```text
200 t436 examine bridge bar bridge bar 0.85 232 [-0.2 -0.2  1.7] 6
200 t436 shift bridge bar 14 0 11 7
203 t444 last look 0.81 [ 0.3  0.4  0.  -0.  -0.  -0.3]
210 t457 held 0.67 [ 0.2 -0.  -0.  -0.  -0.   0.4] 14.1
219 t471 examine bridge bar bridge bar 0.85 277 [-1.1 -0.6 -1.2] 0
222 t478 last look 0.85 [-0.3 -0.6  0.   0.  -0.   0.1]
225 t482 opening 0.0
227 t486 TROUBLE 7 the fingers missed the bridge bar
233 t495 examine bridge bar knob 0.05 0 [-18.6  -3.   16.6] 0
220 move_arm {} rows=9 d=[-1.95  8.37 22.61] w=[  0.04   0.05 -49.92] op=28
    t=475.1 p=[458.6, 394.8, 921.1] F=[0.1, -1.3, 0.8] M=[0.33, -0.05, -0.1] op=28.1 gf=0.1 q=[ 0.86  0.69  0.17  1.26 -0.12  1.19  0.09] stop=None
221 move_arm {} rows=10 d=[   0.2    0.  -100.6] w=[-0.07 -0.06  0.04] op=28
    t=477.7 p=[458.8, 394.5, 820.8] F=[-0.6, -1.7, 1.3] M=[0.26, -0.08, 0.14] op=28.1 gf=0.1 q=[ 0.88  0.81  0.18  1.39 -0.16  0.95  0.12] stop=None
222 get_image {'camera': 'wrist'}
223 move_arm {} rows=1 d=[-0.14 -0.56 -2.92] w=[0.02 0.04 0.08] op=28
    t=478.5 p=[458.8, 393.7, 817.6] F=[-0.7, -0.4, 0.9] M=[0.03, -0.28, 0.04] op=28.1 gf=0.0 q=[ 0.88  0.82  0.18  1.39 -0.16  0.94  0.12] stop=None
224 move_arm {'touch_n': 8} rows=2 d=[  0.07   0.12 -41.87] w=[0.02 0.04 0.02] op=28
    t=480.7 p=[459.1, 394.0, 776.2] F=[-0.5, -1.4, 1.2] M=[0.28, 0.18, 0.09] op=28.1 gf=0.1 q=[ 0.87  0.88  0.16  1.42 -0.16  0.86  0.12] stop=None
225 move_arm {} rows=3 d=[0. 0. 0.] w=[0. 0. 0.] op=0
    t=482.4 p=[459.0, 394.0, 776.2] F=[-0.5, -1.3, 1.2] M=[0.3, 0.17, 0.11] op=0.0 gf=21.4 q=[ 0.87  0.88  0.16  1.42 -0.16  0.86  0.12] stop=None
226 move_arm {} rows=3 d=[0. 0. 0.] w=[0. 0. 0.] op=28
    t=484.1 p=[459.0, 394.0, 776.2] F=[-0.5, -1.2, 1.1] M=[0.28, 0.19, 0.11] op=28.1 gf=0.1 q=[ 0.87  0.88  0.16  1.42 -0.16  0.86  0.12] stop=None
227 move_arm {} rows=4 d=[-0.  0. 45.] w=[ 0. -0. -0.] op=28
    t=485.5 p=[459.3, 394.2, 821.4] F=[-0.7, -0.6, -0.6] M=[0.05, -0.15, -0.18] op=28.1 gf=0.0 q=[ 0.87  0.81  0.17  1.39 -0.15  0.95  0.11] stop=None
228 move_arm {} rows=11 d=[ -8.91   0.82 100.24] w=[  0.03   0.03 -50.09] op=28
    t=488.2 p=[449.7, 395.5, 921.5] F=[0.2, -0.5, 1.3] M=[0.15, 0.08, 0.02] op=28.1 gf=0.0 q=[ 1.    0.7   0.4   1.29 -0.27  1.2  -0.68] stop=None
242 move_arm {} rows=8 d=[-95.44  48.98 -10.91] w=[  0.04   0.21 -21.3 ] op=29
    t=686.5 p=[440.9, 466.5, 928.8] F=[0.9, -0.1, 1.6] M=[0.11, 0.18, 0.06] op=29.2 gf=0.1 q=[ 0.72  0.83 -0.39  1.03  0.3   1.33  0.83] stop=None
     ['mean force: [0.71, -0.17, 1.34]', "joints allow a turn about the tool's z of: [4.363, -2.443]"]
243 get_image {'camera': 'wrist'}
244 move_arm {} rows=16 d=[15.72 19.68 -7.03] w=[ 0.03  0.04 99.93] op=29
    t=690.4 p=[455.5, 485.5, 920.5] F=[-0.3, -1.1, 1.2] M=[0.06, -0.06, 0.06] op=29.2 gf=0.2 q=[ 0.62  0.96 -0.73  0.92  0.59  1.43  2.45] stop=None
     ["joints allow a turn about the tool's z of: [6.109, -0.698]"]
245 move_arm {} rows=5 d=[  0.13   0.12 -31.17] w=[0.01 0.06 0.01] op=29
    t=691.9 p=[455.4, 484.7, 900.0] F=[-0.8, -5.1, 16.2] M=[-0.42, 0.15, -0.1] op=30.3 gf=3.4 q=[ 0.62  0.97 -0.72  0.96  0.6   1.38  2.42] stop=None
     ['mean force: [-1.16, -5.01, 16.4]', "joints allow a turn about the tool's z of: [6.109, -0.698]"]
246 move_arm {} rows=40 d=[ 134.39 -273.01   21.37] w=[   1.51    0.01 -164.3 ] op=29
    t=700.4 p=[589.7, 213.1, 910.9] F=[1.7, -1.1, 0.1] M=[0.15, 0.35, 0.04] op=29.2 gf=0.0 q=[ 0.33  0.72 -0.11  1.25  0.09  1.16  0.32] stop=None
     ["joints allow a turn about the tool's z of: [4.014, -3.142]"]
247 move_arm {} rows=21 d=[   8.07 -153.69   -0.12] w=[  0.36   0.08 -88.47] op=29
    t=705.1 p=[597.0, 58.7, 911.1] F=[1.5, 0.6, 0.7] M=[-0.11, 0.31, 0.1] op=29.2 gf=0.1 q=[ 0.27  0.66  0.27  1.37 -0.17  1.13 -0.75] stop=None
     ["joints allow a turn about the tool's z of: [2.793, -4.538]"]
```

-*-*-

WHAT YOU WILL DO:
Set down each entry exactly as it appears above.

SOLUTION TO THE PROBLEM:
```text
200 t436 examine bridge bar bridge bar 0.85 232 [-0.2 -0.2  1.7] 6
200 t436 shift bridge bar 14 0 11 7
203 t444 last look 0.81 [ 0.3  0.4  0.  -0.  -0.  -0.3]
210 t457 held 0.67 [ 0.2 -0.  -0.  -0.  -0.   0.4] 14.1
219 t471 examine bridge bar bridge bar 0.85 277 [-1.1 -0.6 -1.2] 0
222 t478 last look 0.85 [-0.3 -0.6  0.   0.  -0.   0.1]
225 t482 opening 0.0
227 t486 TROUBLE 7 the fingers missed the bridge bar
233 t495 examine bridge bar knob 0.05 0 [-18.6  -3.   16.6] 0
220 move_arm {} rows=9 d=[-1.95  8.37 22.61] w=[  0.04   0.05 -49.92] op=28
    t=475.1 p=[458.6, 394.8, 921.1] F=[0.1, -1.3, 0.8] M=[0.33, -0.05, -0.1] op=28.1 gf=0.1 q=[ 0.86  0.69  0.17  1.26 -0.12  1.19  0.09] stop=None
221 move_arm {} rows=10 d=[   0.2    0.  -100.6] w=[-0.07 -0.06  0.04] op=28
    t=477.7 p=[458.8, 394.5, 820.8] F=[-0.6, -1.7, 1.3] M=[0.26, -0.08, 0.14] op=28.1 gf=0.1 q=[ 0.88  0.81  0.18  1.39 -0.16  0.95  0.12] stop=None
222 get_image {'camera': 'wrist'}
223 move_arm {} rows=1 d=[-0.14 -0.56 -2.92] w=[0.02 0.04 0.08] op=28
    t=478.5 p=[458.8, 393.7, 817.6] F=[-0.7, -0.4, 0.9] M=[0.03, -0.28, 0.04] op=28.1 gf=0.0 q=[ 0.88  0.82  0.18  1.39 -0.16  0.94  0.12] stop=None
224 move_arm {'touch_n': 8} rows=2 d=[  0.07   0.12 -41.87] w=[0.02 0.04 0.02] op=28
    t=480.7 p=[459.1, 394.0, 776.2] F=[-0.5, -1.4, 1.2] M=[0.28, 0.18, 0.09] op=28.1 gf=0.1 q=[ 0.87  0.88  0.16  1.42 -0.16  0.86  0.12] stop=None
225 move_arm {} rows=3 d=[0. 0. 0.] w=[0. 0. 0.] op=0
    t=482.4 p=[459.0, 394.0, 776.2] F=[-0.5, -1.3, 1.2] M=[0.3, 0.17, 0.11] op=0.0 gf=21.4 q=[ 0.87  0.88  0.16  1.42 -0.16  0.86  0.12] stop=None
226 move_arm {} rows=3 d=[0. 0. 0.] w=[0. 0. 0.] op=28
    t=484.1 p=[459.0, 394.0, 776.2] F=[-0.5, -1.2, 1.1] M=[0.28, 0.19, 0.11] op=28.1 gf=0.1 q=[ 0.87  0.88  0.16  1.42 -0.16  0.86  0.12] stop=None
227 move_arm {} rows=4 d=[-0.  0. 45.] w=[ 0. -0. -0.] op=28
    t=485.5 p=[459.3, 394.2, 821.4] F=[-0.7, -0.6, -0.6] M=[0.05, -0.15, -0.18] op=28.1 gf=0.0 q=[ 0.87  0.81  0.17  1.39 -0.15  0.95  0.11] stop=None
228 move_arm {} rows=11 d=[ -8.91   0.82 100.24] w=[  0.03   0.03 -50.09] op=28
    t=488.2 p=[449.7, 395.5, 921.5] F=[0.2, -0.5, 1.3] M=[0.15, 0.08, 0.02] op=28.1 gf=0.0 q=[ 1.    0.7   0.4   1.29 -0.27  1.2  -0.68] stop=None
242 move_arm {} rows=8 d=[-95.44  48.98 -10.91] w=[  0.04   0.21 -21.3 ] op=29
    t=686.5 p=[440.9, 466.5, 928.8] F=[0.9, -0.1, 1.6] M=[0.11, 0.18, 0.06] op=29.2 gf=0.1 q=[ 0.72  0.83 -0.39  1.03  0.3   1.33  0.83] stop=None
     ['mean force: [0.71, -0.17, 1.34]', "joints allow a turn about the tool's z of: [4.363, -2.443]"]
243 get_image {'camera': 'wrist'}
244 move_arm {} rows=16 d=[15.72 19.68 -7.03] w=[ 0.03  0.04 99.93] op=29
    t=690.4 p=[455.5, 485.5, 920.5] F=[-0.3, -1.1, 1.2] M=[0.06, -0.06, 0.06] op=29.2 gf=0.2 q=[ 0.62  0.96 -0.73  0.92  0.59  1.43  2.45] stop=None
     ["joints allow a turn about the tool's z of: [6.109, -0.698]"]
245 move_arm {} rows=5 d=[  0.13   0.12 -31.17] w=[0.01 0.06 0.01] op=29
    t=691.9 p=[455.4, 484.7, 900.0] F=[-0.8, -5.1, 16.2] M=[-0.42, 0.15, -0.1] op=30.3 gf=3.4 q=[ 0.62  0.97 -0.72  0.96  0.6   1.38  2.42] stop=None
     ['mean force: [-1.16, -5.01, 16.4]', "joints allow a turn about the tool's z of: [6.109, -0.698]"]
246 move_arm {} rows=40 d=[ 134.39 -273.01   21.37] w=[   1.51    0.01 -164.3 ] op=29
    t=700.4 p=[589.7, 213.1, 910.9] F=[1.7, -1.1, 0.1] M=[0.15, 0.35, 0.04] op=29.2 gf=0.0 q=[ 0.33  0.72 -0.11  1.25  0.09  1.16  0.32] stop=None
     ["joints allow a turn about the tool's z of: [4.014, -3.142]"]
247 move_arm {} rows=21 d=[   8.07 -153.69   -0.12] w=[  0.36   0.08 -88.47] op=29
    t=705.1 p=[597.0, 58.7, 911.1] F=[1.5, 0.6, 0.7] M=[-0.11, 0.31, 0.1] op=29.2 gf=0.1 q=[ 0.27  0.66  0.27  1.37 -0.17  1.13 -0.75] stop=None
     ["joints allow a turn about the tool's z of: [2.793, -4.538]"]
```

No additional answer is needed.